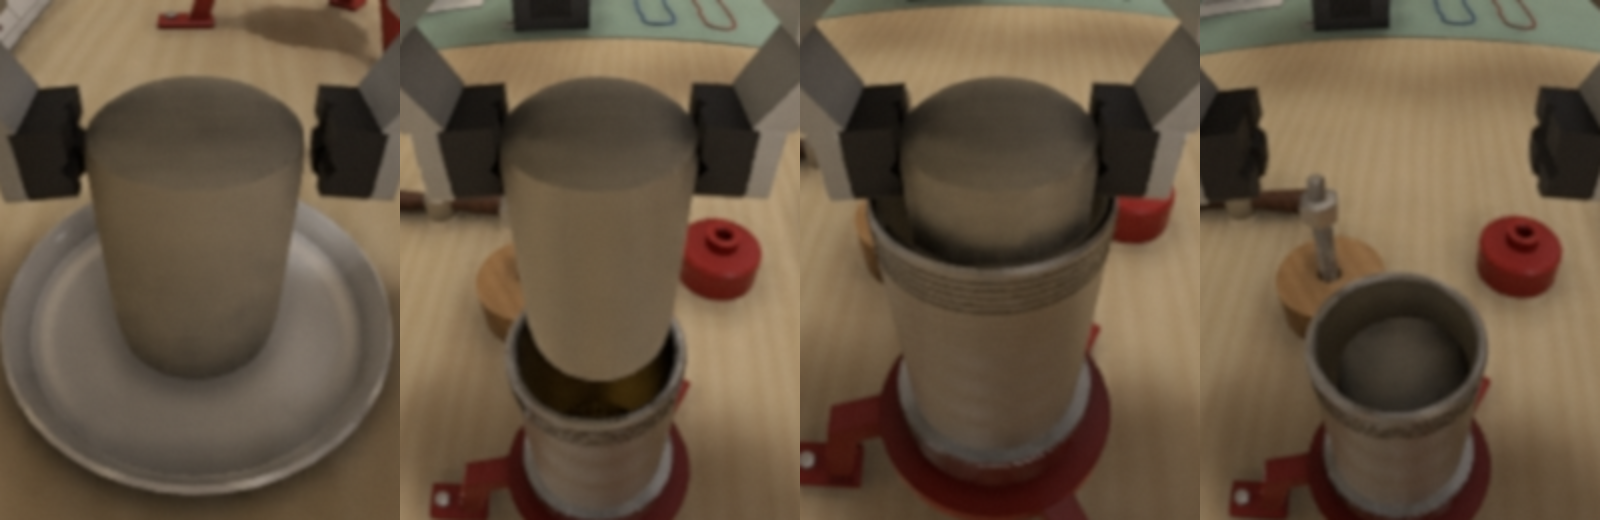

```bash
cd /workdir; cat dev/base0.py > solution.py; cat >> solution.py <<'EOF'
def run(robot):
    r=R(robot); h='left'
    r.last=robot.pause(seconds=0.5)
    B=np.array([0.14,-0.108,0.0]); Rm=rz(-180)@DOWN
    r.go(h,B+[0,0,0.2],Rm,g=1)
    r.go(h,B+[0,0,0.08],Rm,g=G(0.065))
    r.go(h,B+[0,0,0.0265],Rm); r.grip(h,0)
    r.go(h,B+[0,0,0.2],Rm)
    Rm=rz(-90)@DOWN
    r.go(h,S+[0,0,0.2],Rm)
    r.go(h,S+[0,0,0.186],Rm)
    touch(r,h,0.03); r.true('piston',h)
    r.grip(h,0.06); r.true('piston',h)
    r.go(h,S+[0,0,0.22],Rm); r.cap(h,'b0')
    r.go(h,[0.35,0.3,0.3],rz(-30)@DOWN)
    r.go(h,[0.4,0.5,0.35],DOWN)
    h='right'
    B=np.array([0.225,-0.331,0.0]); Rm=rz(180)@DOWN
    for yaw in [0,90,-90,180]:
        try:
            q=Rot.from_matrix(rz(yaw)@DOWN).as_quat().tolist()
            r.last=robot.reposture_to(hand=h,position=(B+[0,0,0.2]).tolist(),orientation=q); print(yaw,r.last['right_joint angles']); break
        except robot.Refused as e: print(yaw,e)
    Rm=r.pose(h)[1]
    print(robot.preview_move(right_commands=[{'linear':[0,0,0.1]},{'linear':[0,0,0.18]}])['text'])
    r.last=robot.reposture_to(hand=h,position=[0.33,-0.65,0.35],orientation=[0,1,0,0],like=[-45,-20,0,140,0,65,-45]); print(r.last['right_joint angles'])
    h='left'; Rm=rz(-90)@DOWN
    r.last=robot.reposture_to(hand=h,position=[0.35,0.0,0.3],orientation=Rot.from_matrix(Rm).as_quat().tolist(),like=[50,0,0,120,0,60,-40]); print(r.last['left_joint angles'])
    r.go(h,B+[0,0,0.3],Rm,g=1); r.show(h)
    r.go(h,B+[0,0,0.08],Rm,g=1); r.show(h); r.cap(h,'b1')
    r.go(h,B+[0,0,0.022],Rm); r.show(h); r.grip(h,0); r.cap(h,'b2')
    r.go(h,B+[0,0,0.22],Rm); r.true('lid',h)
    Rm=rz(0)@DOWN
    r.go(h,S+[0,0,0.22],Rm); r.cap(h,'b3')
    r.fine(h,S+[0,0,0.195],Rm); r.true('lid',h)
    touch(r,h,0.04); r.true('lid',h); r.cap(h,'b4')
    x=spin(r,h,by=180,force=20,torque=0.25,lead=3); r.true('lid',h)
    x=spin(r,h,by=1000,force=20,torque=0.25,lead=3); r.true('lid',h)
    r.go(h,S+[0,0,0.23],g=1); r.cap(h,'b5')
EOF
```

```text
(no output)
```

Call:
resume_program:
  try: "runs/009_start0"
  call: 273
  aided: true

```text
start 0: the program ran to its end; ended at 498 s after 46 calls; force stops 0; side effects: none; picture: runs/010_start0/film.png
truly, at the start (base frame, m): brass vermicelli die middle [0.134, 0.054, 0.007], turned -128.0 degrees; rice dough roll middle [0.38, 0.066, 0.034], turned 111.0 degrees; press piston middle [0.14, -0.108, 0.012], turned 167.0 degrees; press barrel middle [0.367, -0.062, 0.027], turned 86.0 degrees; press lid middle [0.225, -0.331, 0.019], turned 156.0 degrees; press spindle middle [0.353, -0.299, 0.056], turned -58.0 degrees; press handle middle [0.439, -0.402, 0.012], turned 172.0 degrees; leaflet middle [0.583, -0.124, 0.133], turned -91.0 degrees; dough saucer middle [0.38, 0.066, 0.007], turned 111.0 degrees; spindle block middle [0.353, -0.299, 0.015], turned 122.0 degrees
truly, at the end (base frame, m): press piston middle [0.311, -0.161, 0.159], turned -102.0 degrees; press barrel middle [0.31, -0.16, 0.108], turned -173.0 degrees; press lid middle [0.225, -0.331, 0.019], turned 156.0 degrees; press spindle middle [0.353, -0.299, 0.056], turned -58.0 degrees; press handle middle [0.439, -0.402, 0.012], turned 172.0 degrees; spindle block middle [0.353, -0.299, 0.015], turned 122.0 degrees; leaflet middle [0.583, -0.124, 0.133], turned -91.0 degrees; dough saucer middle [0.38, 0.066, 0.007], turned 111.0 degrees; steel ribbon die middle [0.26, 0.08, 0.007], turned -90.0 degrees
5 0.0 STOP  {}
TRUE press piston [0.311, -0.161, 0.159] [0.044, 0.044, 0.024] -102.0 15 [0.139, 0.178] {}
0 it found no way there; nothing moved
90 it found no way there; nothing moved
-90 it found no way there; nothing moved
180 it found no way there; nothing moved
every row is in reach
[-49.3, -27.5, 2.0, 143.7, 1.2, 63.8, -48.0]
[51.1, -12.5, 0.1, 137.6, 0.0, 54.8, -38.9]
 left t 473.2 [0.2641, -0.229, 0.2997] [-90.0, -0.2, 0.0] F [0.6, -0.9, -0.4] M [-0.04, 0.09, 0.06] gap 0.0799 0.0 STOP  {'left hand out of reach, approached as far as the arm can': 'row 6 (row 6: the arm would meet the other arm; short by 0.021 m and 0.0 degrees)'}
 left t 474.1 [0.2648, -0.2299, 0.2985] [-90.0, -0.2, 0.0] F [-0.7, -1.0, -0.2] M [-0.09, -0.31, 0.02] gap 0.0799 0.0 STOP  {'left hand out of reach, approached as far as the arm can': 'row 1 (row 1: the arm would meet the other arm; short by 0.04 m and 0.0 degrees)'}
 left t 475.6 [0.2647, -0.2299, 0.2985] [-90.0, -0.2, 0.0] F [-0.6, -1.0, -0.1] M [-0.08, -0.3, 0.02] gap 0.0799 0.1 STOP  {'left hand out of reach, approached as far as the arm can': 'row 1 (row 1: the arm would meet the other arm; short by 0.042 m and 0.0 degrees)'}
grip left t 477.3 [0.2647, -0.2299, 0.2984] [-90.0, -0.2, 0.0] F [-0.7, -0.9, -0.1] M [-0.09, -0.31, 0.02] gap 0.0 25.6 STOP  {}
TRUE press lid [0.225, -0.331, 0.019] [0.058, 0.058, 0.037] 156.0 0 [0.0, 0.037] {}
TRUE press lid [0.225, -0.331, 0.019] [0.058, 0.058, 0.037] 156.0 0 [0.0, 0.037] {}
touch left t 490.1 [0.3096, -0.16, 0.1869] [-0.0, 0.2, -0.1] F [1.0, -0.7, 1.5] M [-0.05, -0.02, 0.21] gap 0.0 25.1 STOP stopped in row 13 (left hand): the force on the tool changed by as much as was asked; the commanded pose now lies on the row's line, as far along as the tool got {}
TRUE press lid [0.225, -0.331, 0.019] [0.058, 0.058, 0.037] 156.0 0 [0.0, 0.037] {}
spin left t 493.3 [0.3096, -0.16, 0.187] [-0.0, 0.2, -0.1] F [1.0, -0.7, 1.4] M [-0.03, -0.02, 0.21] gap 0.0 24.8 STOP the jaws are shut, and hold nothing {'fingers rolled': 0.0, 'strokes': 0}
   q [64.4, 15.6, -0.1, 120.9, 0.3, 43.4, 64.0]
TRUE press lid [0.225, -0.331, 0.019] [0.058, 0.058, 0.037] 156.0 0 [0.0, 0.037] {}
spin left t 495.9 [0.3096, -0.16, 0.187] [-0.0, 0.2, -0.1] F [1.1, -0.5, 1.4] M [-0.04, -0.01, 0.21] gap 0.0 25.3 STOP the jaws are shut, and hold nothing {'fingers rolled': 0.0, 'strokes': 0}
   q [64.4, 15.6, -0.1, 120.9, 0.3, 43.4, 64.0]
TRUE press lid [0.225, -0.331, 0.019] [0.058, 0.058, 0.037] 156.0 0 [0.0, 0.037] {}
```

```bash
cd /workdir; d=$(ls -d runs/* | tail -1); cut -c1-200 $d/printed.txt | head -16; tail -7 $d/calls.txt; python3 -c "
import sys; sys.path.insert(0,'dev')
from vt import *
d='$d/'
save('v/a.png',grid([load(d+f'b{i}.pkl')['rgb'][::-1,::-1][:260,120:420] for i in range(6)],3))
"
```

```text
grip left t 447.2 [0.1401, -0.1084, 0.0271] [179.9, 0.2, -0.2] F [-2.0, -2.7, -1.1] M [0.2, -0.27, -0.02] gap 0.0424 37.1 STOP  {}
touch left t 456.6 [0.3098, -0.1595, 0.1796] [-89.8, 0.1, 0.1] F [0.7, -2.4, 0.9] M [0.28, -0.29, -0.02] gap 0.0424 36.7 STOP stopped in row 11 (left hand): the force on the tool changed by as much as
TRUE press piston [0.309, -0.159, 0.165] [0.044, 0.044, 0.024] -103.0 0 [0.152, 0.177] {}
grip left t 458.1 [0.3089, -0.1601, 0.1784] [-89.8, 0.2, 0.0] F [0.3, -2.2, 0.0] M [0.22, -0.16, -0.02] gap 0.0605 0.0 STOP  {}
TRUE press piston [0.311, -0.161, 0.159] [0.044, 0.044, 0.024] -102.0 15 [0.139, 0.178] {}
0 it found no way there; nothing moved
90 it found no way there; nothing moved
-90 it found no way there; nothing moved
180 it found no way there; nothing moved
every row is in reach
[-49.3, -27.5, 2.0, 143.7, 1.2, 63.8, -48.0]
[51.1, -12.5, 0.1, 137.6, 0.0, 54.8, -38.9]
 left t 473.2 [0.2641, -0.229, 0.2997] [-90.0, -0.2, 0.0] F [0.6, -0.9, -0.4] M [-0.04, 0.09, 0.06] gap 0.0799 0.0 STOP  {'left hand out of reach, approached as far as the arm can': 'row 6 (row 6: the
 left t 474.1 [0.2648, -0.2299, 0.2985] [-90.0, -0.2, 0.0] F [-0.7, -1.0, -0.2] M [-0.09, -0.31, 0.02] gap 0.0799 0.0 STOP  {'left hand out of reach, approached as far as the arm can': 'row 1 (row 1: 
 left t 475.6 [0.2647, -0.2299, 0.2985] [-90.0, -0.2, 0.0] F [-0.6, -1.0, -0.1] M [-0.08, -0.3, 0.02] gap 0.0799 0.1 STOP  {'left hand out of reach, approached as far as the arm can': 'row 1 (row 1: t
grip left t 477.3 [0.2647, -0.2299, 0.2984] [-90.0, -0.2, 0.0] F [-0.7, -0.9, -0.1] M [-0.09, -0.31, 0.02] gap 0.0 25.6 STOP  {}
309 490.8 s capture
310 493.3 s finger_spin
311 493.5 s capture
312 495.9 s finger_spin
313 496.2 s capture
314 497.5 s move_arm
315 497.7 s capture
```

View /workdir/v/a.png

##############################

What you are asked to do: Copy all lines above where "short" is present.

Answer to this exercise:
 left t 473.2 [0.2641, -0.229, 0.2997] [-90.0, -0.2, 0.0] F [0.6, -0.9, -0.4] M [-0.04, 0.09, 0.06] gap 0.0799 0.0 STOP  {'left hand out of reach, approached as far as the arm can': 'row 6 (row 6: the arm would meet the other arm; short by 0.021 m and 0.0 degrees)'}
 left t 474.1 [0.2648, -0.2299, 0.2985] [-90.0, -0.2, 0.0] F [-0.7, -1.0, -0.2] M [-0.09, -0.31, 0.02] gap 0.0799 0.0 STOP  {'left hand out of reach, approached as far as the arm can': 'row 1 (row 1: the arm would meet the other arm; short by 0.04 m and 0.0 degrees)'}
 left t 475.6 [0.2647, -0.2299, 0.2985] [-90.0, -0.2, 0.0] F [-0.6, -1.0, -0.1] M [-0.08, -0.3, 0.02] gap 0.0799 0.1 STOP  {'left hand out of reach, approached as far as the arm can': 'row 1 (row 1: the arm would meet the other arm; short by 0.042 m and 0.0 degrees)'}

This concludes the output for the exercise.